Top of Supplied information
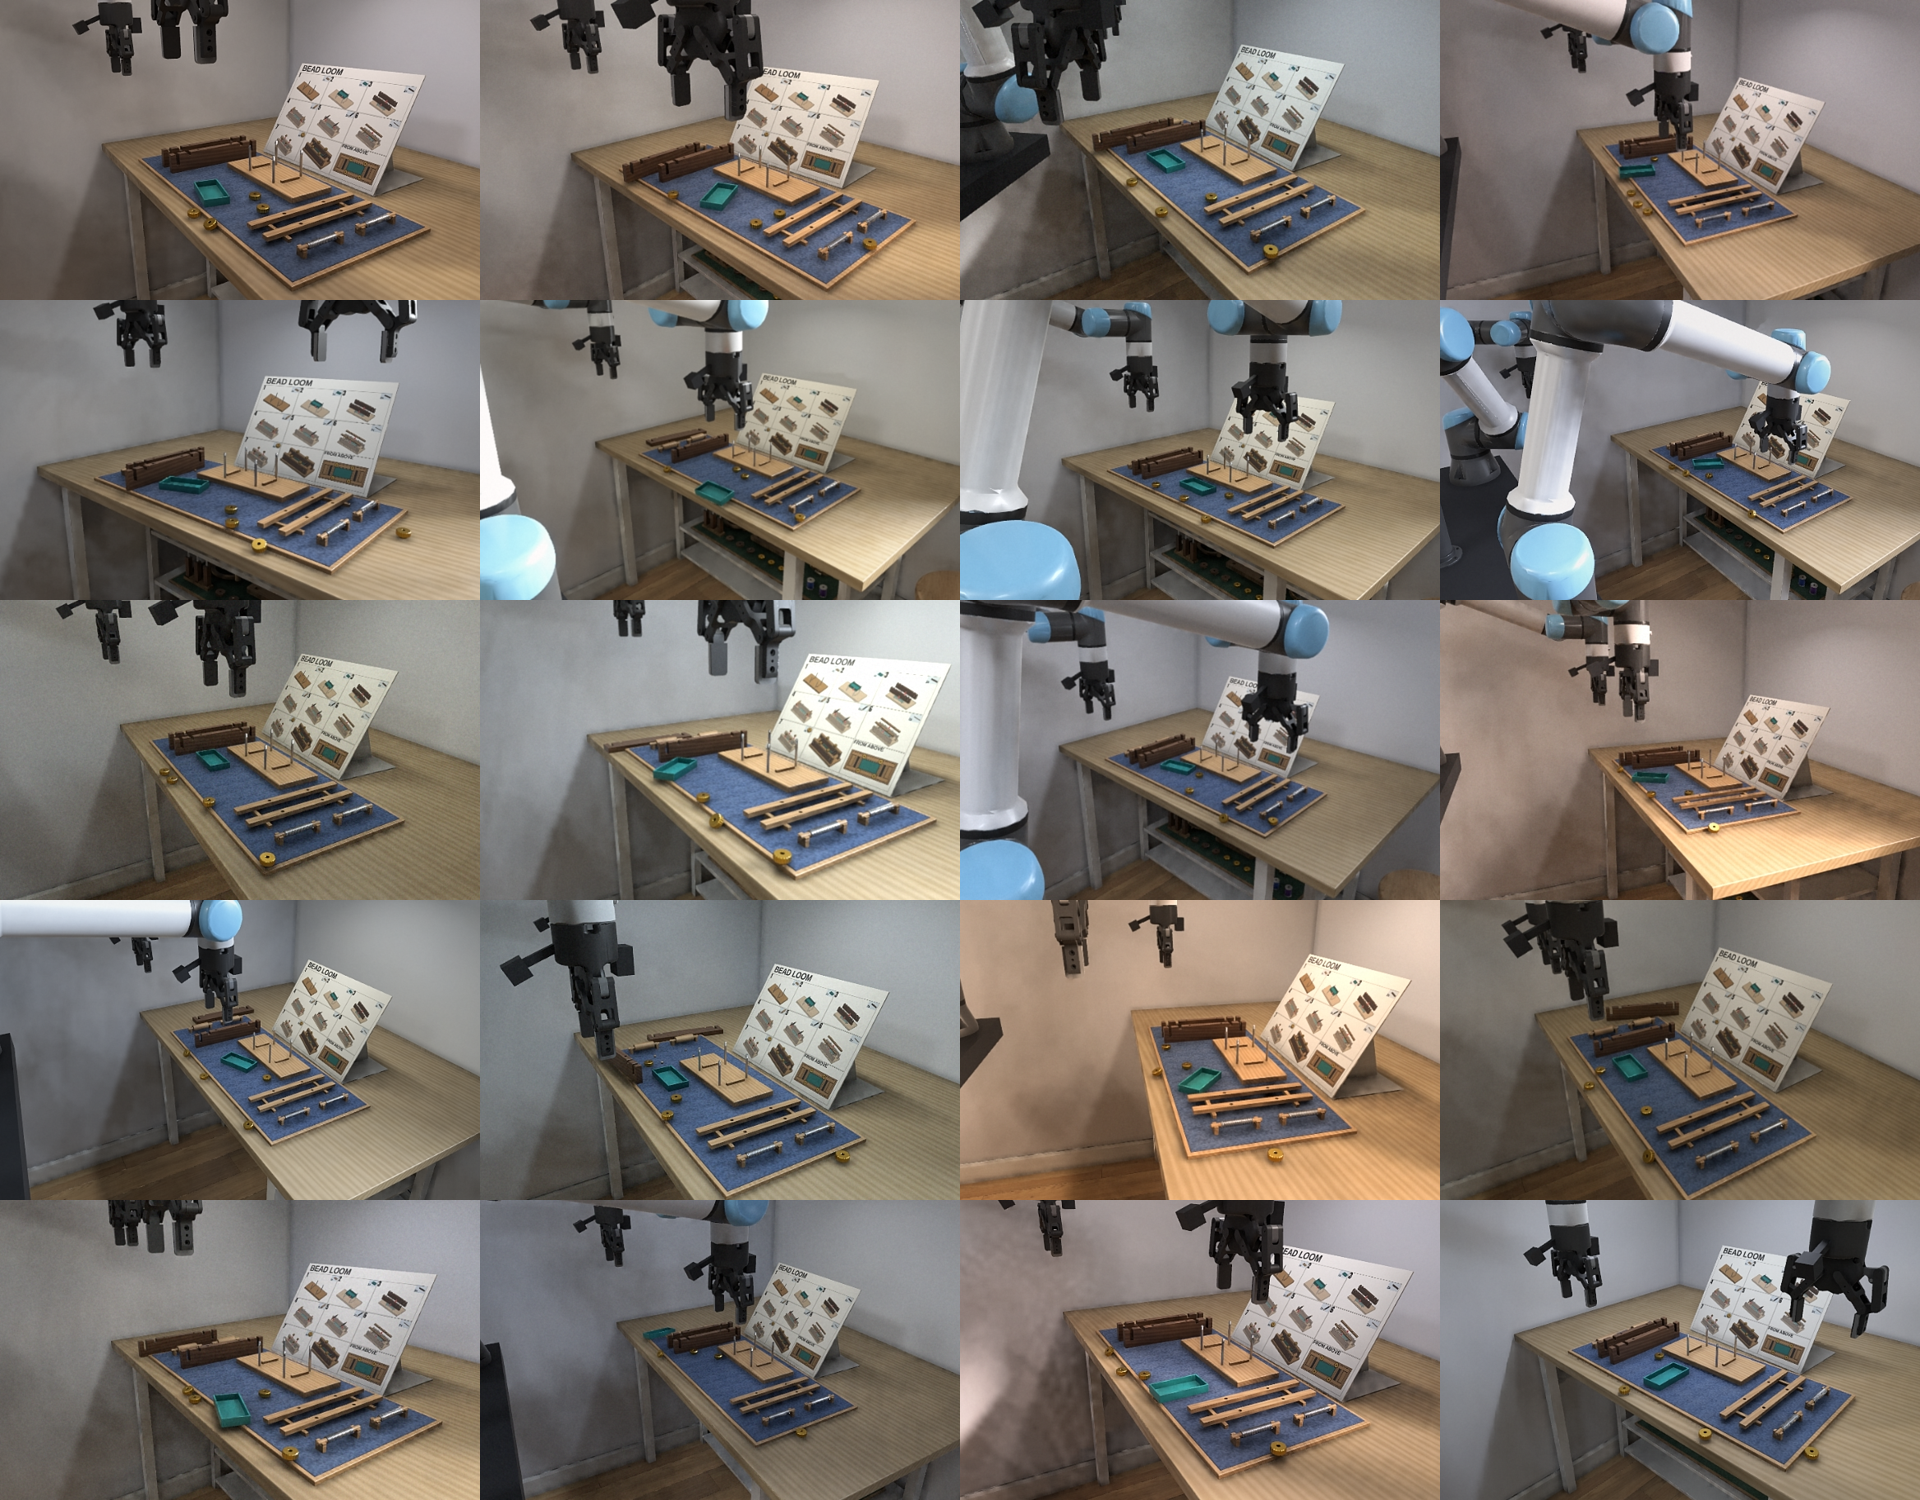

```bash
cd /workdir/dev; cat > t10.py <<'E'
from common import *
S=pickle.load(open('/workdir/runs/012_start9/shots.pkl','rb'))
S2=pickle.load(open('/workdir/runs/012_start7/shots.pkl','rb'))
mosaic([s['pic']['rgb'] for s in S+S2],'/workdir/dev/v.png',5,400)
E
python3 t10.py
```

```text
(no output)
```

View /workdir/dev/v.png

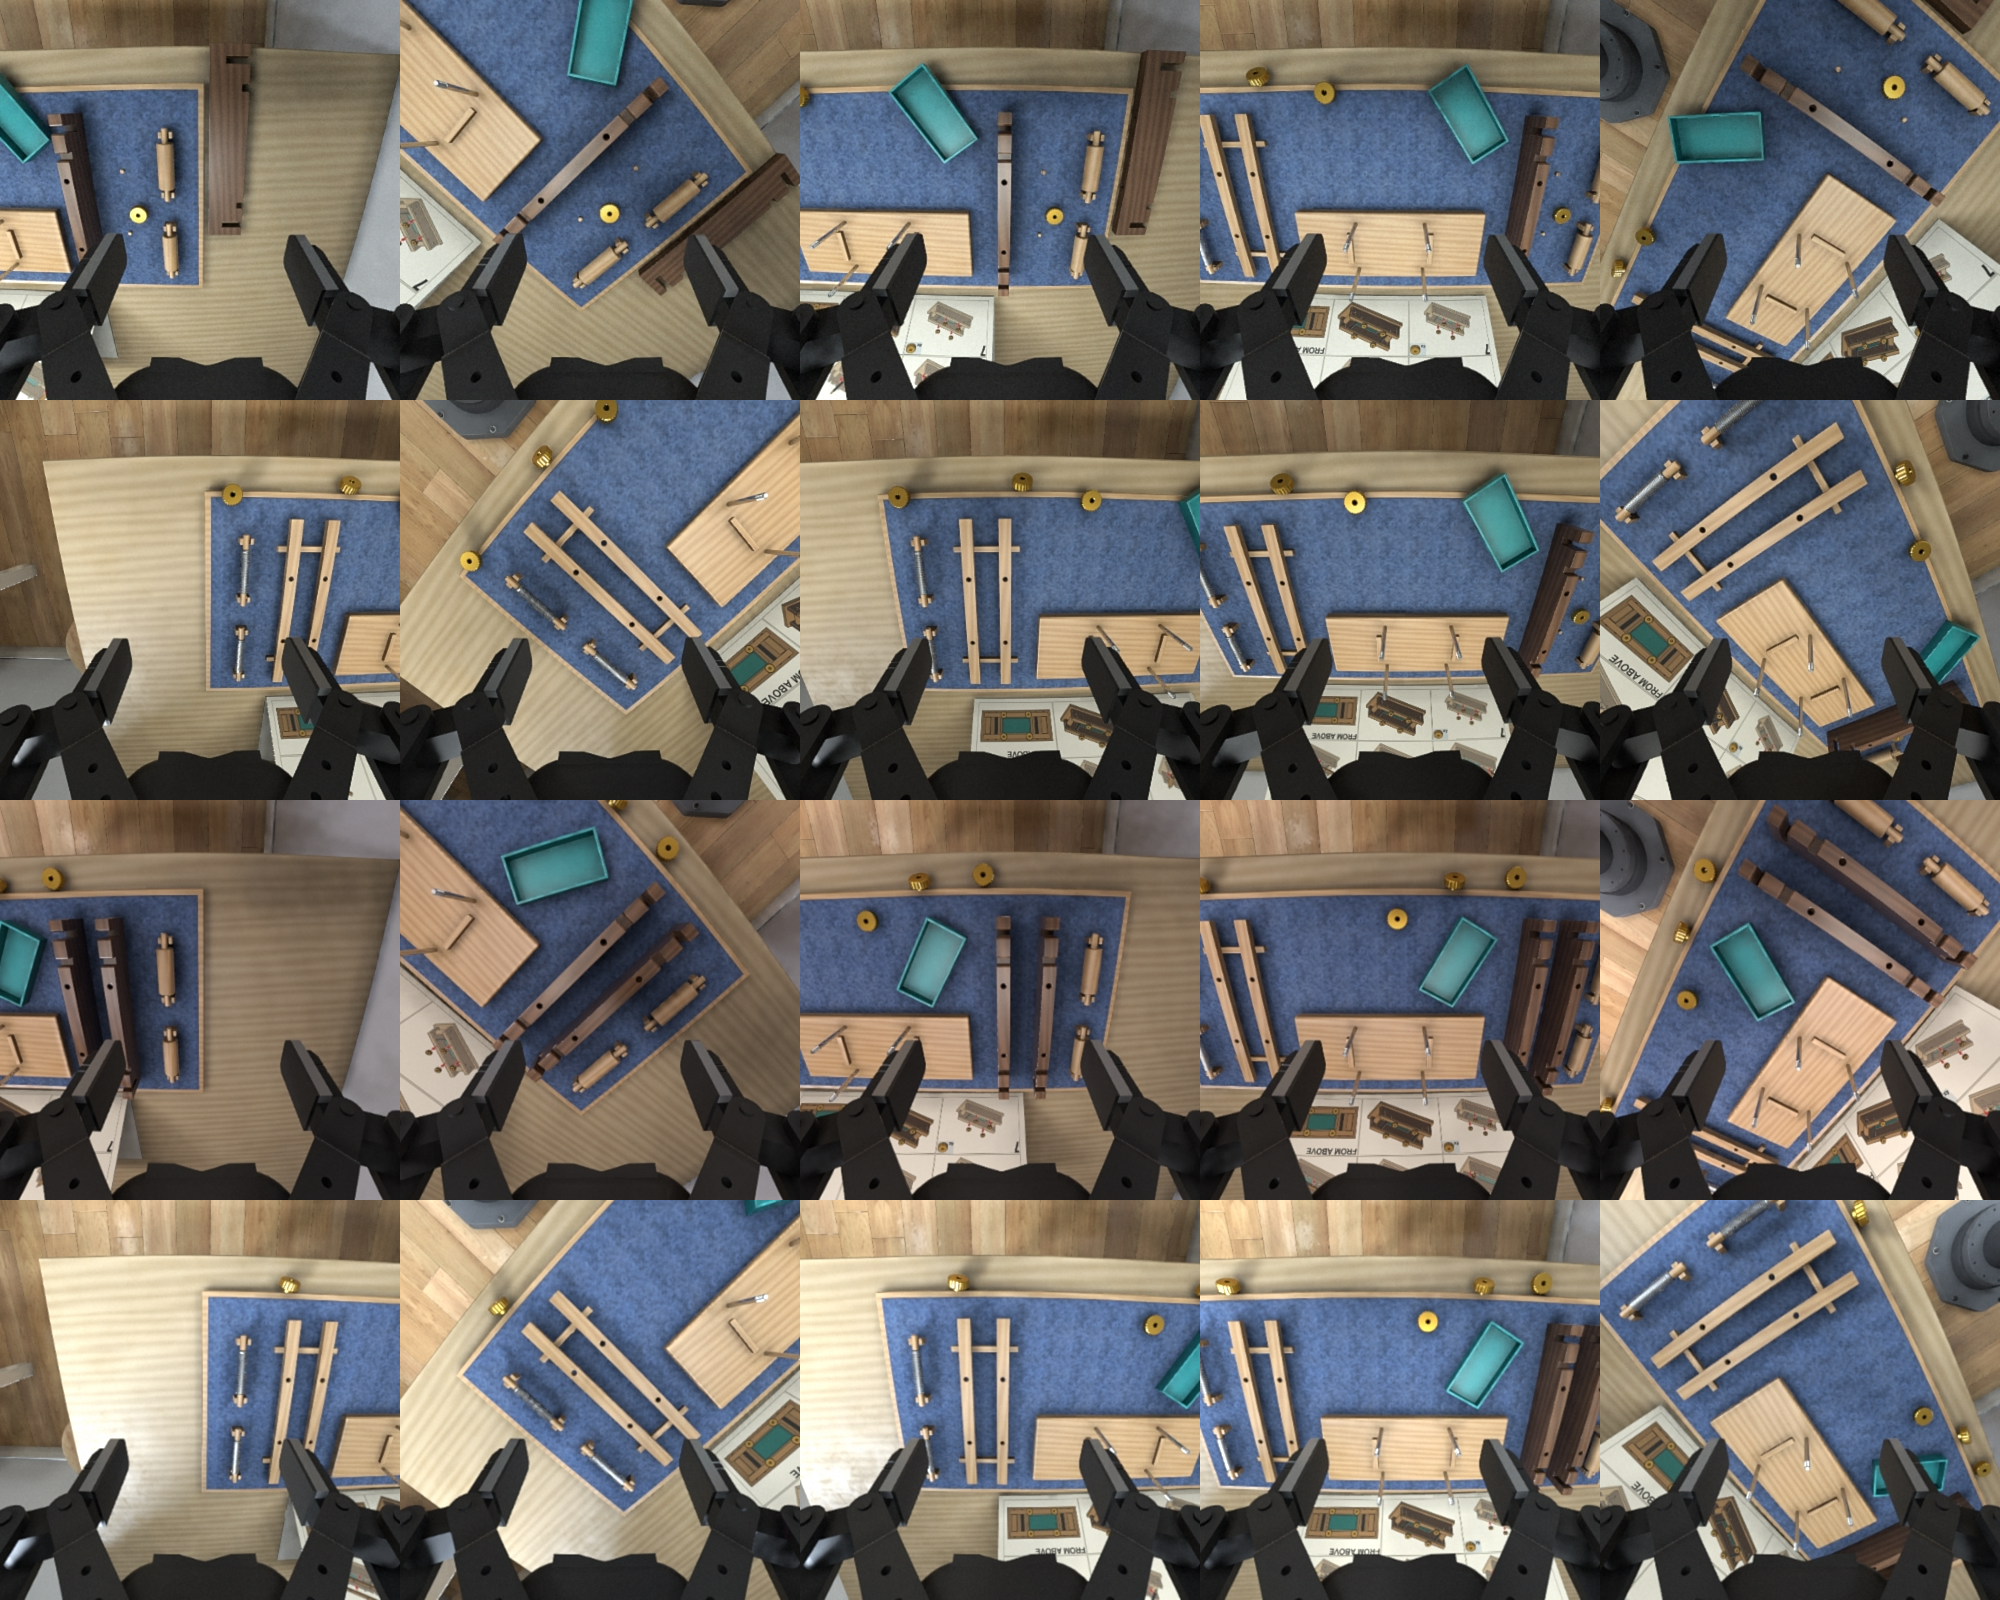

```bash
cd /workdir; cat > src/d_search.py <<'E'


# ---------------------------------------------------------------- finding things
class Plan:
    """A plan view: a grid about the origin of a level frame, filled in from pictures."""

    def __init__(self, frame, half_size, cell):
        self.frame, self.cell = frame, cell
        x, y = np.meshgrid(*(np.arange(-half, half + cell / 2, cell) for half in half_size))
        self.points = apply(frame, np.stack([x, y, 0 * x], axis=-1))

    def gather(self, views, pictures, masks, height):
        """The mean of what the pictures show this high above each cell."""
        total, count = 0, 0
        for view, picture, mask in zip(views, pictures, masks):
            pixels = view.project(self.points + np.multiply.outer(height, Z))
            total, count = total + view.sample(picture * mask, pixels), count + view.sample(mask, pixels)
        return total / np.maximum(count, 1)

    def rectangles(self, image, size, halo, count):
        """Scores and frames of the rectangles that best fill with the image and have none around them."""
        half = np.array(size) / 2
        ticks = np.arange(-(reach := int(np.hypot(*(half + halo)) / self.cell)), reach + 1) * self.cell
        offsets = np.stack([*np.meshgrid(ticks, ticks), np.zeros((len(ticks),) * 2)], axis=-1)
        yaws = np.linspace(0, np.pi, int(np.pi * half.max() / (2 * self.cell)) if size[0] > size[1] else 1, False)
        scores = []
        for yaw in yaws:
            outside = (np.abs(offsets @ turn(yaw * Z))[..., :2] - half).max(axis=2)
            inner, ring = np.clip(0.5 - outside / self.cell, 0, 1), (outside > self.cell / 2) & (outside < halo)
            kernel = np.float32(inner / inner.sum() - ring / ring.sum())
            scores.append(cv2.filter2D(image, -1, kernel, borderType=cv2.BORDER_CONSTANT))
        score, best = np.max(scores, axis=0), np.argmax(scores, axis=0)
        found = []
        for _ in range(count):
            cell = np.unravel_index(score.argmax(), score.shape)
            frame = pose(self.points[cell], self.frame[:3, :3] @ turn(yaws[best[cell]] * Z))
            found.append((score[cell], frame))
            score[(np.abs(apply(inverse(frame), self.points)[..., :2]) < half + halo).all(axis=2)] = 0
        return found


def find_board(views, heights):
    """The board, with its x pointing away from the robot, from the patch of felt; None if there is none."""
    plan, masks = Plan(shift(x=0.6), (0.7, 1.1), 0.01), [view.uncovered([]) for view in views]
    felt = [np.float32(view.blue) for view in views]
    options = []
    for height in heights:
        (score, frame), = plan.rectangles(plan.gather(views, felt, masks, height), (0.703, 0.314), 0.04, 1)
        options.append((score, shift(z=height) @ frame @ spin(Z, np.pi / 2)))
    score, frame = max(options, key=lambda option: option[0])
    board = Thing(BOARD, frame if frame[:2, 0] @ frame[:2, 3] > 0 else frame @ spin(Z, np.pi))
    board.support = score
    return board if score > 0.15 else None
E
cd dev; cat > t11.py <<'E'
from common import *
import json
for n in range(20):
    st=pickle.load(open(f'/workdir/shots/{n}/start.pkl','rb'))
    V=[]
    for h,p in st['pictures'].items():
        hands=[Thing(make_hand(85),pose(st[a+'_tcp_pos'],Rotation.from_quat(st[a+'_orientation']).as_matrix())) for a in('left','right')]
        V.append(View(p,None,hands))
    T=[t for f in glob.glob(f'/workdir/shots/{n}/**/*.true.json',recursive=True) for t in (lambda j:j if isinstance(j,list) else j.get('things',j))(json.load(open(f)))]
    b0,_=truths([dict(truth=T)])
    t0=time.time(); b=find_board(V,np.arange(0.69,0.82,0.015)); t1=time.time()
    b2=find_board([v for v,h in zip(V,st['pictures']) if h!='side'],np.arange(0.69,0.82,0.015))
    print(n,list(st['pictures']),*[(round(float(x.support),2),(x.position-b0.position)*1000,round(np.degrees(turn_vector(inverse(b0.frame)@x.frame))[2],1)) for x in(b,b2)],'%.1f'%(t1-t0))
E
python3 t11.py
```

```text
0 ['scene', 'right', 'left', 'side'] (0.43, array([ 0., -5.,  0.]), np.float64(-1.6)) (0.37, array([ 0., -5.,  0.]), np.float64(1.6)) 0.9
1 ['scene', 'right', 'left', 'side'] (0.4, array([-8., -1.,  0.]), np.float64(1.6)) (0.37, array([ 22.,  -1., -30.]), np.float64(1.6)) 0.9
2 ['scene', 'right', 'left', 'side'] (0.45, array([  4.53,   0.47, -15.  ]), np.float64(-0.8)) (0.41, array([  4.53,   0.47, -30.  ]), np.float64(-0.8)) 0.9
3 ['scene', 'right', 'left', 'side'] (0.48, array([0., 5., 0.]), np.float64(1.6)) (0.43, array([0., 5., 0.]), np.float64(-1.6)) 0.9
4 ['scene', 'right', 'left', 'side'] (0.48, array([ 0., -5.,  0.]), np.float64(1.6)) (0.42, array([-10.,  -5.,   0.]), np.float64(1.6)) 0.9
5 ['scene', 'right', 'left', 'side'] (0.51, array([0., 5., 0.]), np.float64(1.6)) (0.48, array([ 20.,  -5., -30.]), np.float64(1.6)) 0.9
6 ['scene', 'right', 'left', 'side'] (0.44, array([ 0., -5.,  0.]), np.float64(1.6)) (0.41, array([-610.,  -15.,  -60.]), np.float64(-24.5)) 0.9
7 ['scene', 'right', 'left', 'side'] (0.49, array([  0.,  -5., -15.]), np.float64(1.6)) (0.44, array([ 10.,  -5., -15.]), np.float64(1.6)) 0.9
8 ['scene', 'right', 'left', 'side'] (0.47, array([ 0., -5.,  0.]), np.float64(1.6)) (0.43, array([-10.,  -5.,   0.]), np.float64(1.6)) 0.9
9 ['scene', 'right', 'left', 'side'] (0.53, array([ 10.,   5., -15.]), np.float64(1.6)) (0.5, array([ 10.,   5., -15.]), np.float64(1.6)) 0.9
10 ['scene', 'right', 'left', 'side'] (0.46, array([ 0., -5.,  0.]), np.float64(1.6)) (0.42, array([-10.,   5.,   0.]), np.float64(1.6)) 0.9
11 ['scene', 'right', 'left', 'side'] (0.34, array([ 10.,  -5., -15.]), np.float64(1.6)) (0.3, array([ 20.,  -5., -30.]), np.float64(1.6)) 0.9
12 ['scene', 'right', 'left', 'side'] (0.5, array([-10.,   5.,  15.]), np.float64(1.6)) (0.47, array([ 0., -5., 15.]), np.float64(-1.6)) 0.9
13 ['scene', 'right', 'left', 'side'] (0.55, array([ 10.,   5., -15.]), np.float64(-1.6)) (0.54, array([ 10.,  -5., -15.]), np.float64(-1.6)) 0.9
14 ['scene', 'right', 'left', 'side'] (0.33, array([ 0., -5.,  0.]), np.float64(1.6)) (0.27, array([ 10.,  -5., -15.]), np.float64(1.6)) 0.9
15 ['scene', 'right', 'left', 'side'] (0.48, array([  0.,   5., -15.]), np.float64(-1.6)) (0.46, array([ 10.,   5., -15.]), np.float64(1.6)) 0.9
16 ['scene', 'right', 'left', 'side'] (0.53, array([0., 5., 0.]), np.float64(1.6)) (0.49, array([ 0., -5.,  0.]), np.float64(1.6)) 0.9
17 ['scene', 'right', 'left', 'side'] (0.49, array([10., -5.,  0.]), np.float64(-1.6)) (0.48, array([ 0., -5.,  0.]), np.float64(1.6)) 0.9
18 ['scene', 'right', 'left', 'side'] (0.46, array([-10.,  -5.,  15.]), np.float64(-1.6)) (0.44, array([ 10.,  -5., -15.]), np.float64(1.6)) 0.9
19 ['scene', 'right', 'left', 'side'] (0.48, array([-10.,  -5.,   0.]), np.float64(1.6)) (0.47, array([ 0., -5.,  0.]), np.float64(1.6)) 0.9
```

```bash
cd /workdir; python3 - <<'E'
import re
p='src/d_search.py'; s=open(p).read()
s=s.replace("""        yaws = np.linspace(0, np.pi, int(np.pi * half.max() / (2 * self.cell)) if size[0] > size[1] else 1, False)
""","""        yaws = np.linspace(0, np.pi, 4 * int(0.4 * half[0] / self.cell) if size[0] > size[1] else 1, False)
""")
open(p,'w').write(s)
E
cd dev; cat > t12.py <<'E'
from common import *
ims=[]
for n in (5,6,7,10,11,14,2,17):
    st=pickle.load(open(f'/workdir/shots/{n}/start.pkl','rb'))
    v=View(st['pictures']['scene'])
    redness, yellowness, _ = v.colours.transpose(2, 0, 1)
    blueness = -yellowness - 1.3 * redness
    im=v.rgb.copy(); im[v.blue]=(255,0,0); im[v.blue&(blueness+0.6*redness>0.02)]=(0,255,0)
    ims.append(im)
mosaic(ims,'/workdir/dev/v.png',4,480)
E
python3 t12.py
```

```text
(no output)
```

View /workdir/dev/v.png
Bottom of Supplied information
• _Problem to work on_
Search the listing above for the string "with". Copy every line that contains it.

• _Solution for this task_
        """Scores and frames of the rectangles that best fill with the image and have none around them."""
    """The board, with its x pointing away from the robot, from the patch of felt; None if there is none."""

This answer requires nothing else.